5 files changed, 20 insertions, 20 deletions
diff --git a/src/cpu/x86/car.c b/src/cpu/x86/car.c
index 88f280796b..87fa98b488 100644
--- a/src/cpu/x86/car.c
+++ b/src/cpu/x86/car.c
@@ -33,7 +33,7 @@ extern char _car_data_end[];
 
 /*
  * The car_migrated global variable determines if the cache-as-ram space has
- * been migrated to real RAM. It does this by asumming the following things:
+ * been migrated to real RAM. It does this by assuming the following things:
  *   1. cache-as-ram space is zero'd out once it is set up.
  *   2. Either the cache-as-ram space is memory-backed after getting torn down
  *      or the space returns 0xff's for each byte read.
diff --git a/src/cpu/x86/lapic/lapic_cpu_init.c b/src/cpu/x86/lapic/lapic_cpu_init.c
index fbc8aa4e45..a3bab4658a 100644
--- a/src/cpu/x86/lapic/lapic_cpu_init.c
+++ b/src/cpu/x86/lapic/lapic_cpu_init.c
@@ -40,7 +40,7 @@
  * will return 0, meaning no CPU.
  *
  * We actually handling that case by noting which cpus startup
- * and not telling anyone about the ones that dont.
+ * and not telling anyone about the ones that don't.
  */
 
 /* Start-UP IPI vector must be 4kB aligned and below 1MB. */
diff --git a/src/cpu/x86/mtrr/earlymtrr.c b/src/cpu/x86/mtrr/earlymtrr.c
index 55dbd2f4a4..f16da279c6 100644
--- a/src/cpu/x86/mtrr/earlymtrr.c
+++ b/src/cpu/x86/mtrr/earlymtrr.c
@@ -32,7 +32,7 @@ static void cache_ramstage(void)
 const int addr_det = 0;
 
 /* the fixed and variable MTTRs are power-up with random values,
- * clear them to MTRR_TYPE_UNCACHEABLE for safty.
+ * clear them to MTRR_TYPE_UNCACHEABLE for safety.
  */
 static void do_early_mtrr_init(const unsigned long *mtrr_msrs)
 {
@@ -43,7 +43,7 @@ static void do_early_mtrr_init(const unsigned long *mtrr_msrs)
 	msr_t msr;
 	const unsigned long *msr_addr;
 
-	/* Inialize all of the relevant msrs to 0 */
+	/* Initialize all of the relevant msrs to 0 */
 	msr.lo = 0;
 	msr.hi = 0;
 	unsigned long msr_nr;
diff --git a/src/cpu/x86/mtrr/mtrr.c b/src/cpu/x86/mtrr/mtrr.c
index b69787bf4a..8f1c35ec6e 100644
--- a/src/cpu/x86/mtrr/mtrr.c
+++ b/src/cpu/x86/mtrr/mtrr.c
@@ -94,7 +94,7 @@ static inline unsigned int fms(unsigned int x)
 	return r;
 }
 
-/* fls: find least sigificant bit set */
+/* fls: find least significant bit set */
 static inline unsigned int fls(unsigned int x)
 {
 	int r;
@@ -160,8 +160,8 @@ static struct memranges *get_physical_address_space(void)
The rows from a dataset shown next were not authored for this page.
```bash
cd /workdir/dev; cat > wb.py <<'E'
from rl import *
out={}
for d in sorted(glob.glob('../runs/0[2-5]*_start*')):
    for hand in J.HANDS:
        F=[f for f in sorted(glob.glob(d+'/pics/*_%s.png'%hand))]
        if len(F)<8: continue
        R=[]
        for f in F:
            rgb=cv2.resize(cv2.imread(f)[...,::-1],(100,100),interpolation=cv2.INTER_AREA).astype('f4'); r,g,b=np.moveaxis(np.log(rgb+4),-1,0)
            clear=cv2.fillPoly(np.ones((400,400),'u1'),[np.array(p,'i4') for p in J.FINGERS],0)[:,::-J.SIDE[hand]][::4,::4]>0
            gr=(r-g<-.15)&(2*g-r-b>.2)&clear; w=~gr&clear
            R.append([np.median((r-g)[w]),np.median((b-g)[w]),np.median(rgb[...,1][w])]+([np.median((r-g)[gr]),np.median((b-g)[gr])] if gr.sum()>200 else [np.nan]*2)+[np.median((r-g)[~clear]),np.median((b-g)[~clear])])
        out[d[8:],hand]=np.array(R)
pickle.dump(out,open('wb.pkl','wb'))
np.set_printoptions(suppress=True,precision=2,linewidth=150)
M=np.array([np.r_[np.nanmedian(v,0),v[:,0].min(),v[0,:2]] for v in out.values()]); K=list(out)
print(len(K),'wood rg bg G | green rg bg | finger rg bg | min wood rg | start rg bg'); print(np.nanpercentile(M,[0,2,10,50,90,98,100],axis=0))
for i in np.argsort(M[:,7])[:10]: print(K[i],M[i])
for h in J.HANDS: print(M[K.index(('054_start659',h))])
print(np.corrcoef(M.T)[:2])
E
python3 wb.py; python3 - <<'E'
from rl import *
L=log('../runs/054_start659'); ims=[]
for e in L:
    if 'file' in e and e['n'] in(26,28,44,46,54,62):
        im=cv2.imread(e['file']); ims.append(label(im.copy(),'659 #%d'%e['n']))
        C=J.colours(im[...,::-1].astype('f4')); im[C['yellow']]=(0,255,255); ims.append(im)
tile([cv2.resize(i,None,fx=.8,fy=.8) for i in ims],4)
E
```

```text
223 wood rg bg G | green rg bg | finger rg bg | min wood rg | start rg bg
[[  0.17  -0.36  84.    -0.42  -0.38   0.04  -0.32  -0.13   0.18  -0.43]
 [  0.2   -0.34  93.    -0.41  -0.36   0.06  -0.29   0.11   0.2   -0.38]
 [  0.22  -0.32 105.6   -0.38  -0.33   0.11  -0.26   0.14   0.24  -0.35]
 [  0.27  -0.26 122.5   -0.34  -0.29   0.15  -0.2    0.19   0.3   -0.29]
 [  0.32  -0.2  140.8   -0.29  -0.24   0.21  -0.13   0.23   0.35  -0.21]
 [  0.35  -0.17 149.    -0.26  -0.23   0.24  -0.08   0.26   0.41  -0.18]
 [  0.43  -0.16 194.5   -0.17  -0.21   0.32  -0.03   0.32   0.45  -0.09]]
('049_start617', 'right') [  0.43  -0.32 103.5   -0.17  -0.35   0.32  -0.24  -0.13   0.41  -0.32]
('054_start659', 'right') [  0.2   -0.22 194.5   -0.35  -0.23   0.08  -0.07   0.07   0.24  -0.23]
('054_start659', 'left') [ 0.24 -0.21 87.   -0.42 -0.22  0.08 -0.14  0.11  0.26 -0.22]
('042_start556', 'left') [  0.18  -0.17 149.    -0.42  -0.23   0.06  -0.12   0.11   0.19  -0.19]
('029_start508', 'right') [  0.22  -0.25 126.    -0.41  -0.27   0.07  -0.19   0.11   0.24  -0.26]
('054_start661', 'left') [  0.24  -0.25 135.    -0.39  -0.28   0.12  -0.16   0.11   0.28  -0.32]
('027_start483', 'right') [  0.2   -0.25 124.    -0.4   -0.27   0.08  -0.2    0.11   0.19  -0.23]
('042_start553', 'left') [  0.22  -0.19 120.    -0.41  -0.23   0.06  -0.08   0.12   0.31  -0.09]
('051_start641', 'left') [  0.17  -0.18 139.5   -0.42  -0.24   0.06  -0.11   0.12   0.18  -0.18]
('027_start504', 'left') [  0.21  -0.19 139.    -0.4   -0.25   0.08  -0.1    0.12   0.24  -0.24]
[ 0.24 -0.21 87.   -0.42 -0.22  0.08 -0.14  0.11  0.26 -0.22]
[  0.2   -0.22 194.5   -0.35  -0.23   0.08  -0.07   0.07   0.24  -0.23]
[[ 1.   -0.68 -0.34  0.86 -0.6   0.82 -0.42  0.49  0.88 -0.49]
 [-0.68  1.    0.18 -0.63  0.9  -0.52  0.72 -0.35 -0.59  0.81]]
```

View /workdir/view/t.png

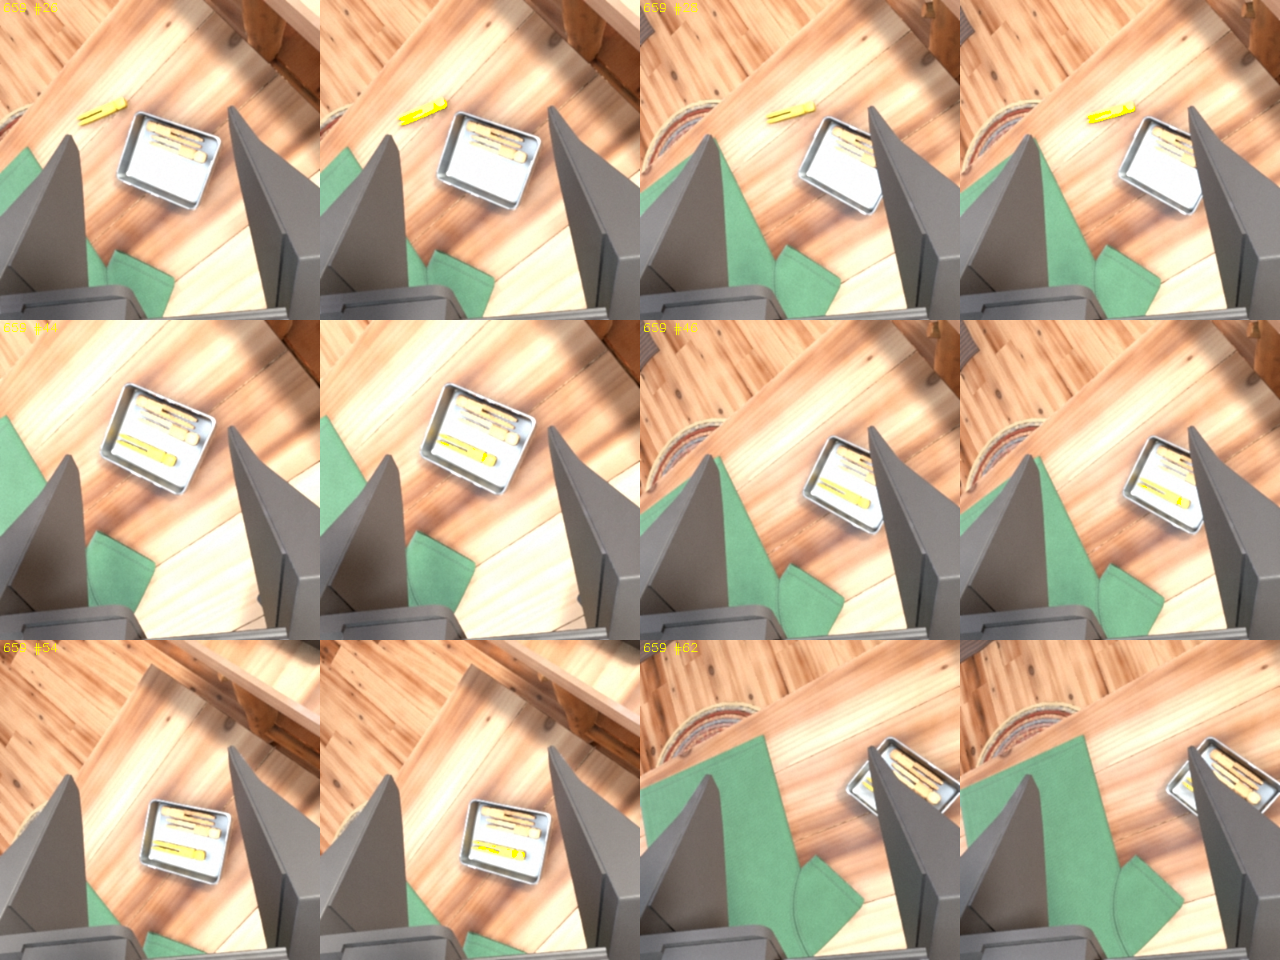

 	static struct memranges addr_space_storage;
 
 	/* In order to handle some chipsets not being able to pre-determine
-	 *  uncacheable ranges, such as graphics memory, at resource inseration
-	 * time remove unacheable regions from the cacheable ones. */
+	 *  uncacheable ranges, such as graphics memory, at resource insertion
+	 * time remove uncacheable regions from the cacheable ones. */
 	if (addr_space == NULL) {
 		struct range_entry *r;
 		unsigned long mask;
@@ -216,7 +216,7 @@ static struct memranges *get_physical_address_space(void)
 }
 
 /* Fixed MTRR descriptor. This structure defines the step size and begin
- * and end (exclusive) address covered by a set of fixe MTRR MSRs.
+ * and end (exclusive) address covered by a set of fixed MTRR MSRs.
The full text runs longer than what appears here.